El año en el que acabó la Guerra Civil el equipo racinguista fue subcampeón de la Copa del Generalísimo, bautizada así en honor al cargo que ocupaba el dictador Francisco Franco, nacido precisamente en Ferrol. En el Estadio de Montjuïc, los gallegos perdieron 6-2 una final disputada contra el Sevilla Fútbol Club, que sería una de los dominadores del fútbol español durante la década de los cuarenta. Esa gesta figura en el palmarés de un club que ha conseguido dos títulos de Segunda B, además de ser en nueve ocasiones el mejor equipo gallego de Tercera División. Un viaje largo y lleno de aventuras que explica perfectamente las ambiciones de la entidad. 
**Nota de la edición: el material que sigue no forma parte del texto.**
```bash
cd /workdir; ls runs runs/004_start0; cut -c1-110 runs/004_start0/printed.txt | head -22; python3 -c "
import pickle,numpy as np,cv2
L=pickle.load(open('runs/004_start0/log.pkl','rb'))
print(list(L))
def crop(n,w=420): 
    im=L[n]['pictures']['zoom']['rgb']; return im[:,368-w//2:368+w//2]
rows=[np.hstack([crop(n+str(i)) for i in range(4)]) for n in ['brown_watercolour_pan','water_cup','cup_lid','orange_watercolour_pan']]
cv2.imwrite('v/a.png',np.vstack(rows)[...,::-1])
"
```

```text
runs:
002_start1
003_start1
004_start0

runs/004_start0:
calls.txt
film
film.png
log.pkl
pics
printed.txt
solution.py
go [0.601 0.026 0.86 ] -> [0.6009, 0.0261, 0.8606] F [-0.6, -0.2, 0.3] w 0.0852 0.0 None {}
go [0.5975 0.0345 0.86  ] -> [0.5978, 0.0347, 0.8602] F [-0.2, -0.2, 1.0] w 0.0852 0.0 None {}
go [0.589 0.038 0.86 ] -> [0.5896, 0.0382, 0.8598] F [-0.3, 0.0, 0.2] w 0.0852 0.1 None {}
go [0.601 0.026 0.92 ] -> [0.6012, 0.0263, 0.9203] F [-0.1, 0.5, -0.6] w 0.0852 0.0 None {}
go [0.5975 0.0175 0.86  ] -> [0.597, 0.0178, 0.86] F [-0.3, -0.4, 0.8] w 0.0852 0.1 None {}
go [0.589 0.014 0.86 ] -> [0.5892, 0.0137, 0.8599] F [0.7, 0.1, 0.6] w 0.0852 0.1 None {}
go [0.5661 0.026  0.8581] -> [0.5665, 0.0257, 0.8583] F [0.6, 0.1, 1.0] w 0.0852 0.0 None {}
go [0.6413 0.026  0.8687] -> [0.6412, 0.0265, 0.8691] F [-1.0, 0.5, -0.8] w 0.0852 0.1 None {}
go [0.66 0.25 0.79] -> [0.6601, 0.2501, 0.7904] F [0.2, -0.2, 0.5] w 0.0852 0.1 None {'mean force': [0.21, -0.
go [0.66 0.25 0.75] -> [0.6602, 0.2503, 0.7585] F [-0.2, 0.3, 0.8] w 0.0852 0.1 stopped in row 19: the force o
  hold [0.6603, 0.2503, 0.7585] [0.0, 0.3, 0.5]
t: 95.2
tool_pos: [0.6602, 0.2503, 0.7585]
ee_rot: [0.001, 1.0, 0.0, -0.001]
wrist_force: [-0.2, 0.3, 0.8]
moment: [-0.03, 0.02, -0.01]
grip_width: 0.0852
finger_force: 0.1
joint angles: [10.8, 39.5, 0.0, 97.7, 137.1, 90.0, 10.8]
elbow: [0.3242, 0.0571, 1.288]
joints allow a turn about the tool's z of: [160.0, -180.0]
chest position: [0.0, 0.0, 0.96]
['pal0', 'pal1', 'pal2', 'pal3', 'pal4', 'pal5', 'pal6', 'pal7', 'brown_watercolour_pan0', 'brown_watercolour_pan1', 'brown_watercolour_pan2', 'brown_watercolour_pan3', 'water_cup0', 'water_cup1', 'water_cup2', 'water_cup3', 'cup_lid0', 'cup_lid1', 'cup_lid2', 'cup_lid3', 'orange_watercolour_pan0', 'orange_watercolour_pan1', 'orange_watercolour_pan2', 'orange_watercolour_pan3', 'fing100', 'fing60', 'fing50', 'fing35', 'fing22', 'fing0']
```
El Racing Club de Ferrol –después de regresar en el primer intento a una Segunda B de la que fue descabalgado en 2018– ansía, tarde o temprano, volver a un playoff que le conduzca nuevamente a Segunda A. Esta temporada, de momento, pelea por poner tierra de por medio con el descenso. Acercarse a la cuarta plaza del grupo I, que se prevé muy disputada, no es un imposible matemática y la plantilla que comanda el entrenador aragonés Emilio Larraz se ha conjurado para conseguirlo. Les obliga su pasado, que los racinguistas exhiben orgullosos organizando eventos como, por ejemplo, una exhibición que resume los cien años del club. Cada vez que saltan al césped de A Malata (un coqueto estadio con capacidad para 12 mil espectadores), los futbolistas del Racing reivindican que este deporte tiene raíces profundas en esta ciudad de 66 mil habitantes, cuna de la tortilla de patatas –en su modalidad poco cuajada– y de un medallista olímpico como el triatleta Javier Gómez Noya. Allá por 1892 se escribió la primera crónica de un partido de fútbol. Lo disputaron los marineros de un barco de la Armada británica que había amarrado en el puerto de Ferrol. Desde entonces, la pelota no ha dejado de rodar en este rincón gallego a orillas del Atlántico.